Friday, 27 May, 2022

Flight on Middle-East Route

No respite from high airfare

No respite from high airfare

Popular News

Hadiul Islam, a Bangladeshi expatriate, came home from Saudi Arabia on a vacation in February, 2020.

Like many, he could not return workplace due to the outbreak of coronavirus. Islam has reestablished contact with his employer after around two years and managed an assurance of reemployment. But what comes as the main hurdle for him now to return to workplace is the high airfare.

Hailing from Tangail’s Kalihati, Islam is now in Dhaka following his employer’s instruction to join the workplace by the first week of February.

But he is not sure whether he would be able to return to his workplace in time or not as air ticket price on Dhaka-Riyadh route is beyond his capacity.

“All Bangladesh Biman tickets to Saudi Arabia are booked till February. I went to Emirates, Saudia and Qatar Airways offices but they asked for Tk 111,214, Tk 133,109 and Tk 124,975 respectively for an economy class ticket for January 31,” Hadiul Islam said to this correspondent.

Unemployed in the last two years, he is now unable to pay such a huge amount as airfare as he spent most of his savings during the pandemic.

He recalled when he came home the fare was only Tk 34,500.

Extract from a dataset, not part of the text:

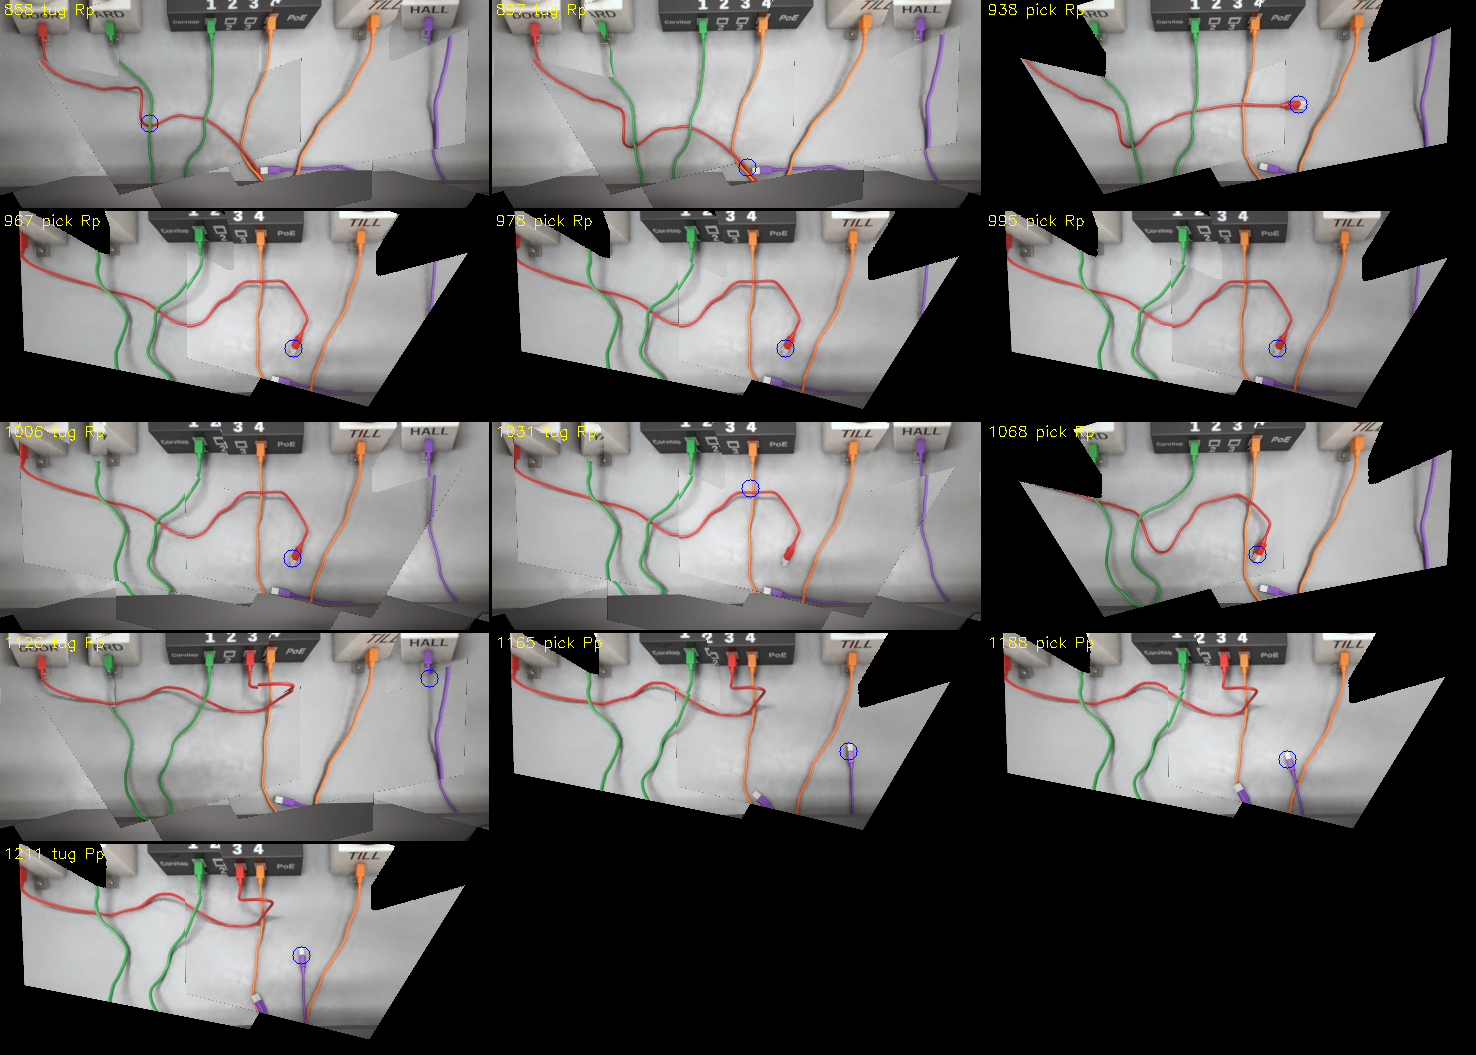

“I don’t get much salary. How can I buy a ticket at such a high price? I see no way but to borrow. If I borrow, how I will run my family,” said Islam standing in front of Saudia office in Dhaka on Monday.

Like him, most of the Middle East bound passengers, especially expatriate workers, have been feeling the pinch of hikes in air ticket prices and passing a hapless situation since last two months.

Expatriates’ Welfare and Overseas Employment Minister Imran Ahmad expressed annoyance after repeatedly requesting the Ministry of Civil Aviation and Tourism to look into the matter.

“I am tired of requesting and writing letters to Civil Aviation Authority of Bangladesh (CAAB) and the Ministry of Civil Aviation and Tourism in this regard,” he said.

Besides, the manpower recruiters, travel agents, hajj agencies and Middle East bound workers said that a 23-hour journey from Dhaka to New York costs only Tk 65,000 but a six-hour trip to the Middle East costs Tk 110,000.

Earlier, the fare on Dhaka-Dubai route was Tk 40,000, now it is over Tk 100,000.

On Dhaka-Muscat route, the one-way fare was Tk 35,000 but now all the airlines are charging over Tk 72,000, they said.

According to travel agents, passengers from Bangladesh are spending Tk 65,000 to Tk 140,000 for a ticket of a flight bound to Middle Eastern countries while tickets for the same destination are available from the neighboring countries like India, Pakistan, Nepal and Sri Lanka at Tk 20,000 to Tk 30,000.

In the face of their continuous demand, Biman Bangladesh Airlines has reduced air ticket price to Middle Eastern countries earlier this month but by the time all Biman tickets on these routes have been booked till February.

Former president of Bangladesh Association of International Recruiting Agencies (BAIRA) Abul Bashar said, “Expatriate workers are going to Saudi Arabia on employment visas in large numbers now. Apart from this, visit visa (tourist) and Umrah visa have also been introduced in the country after a long break.”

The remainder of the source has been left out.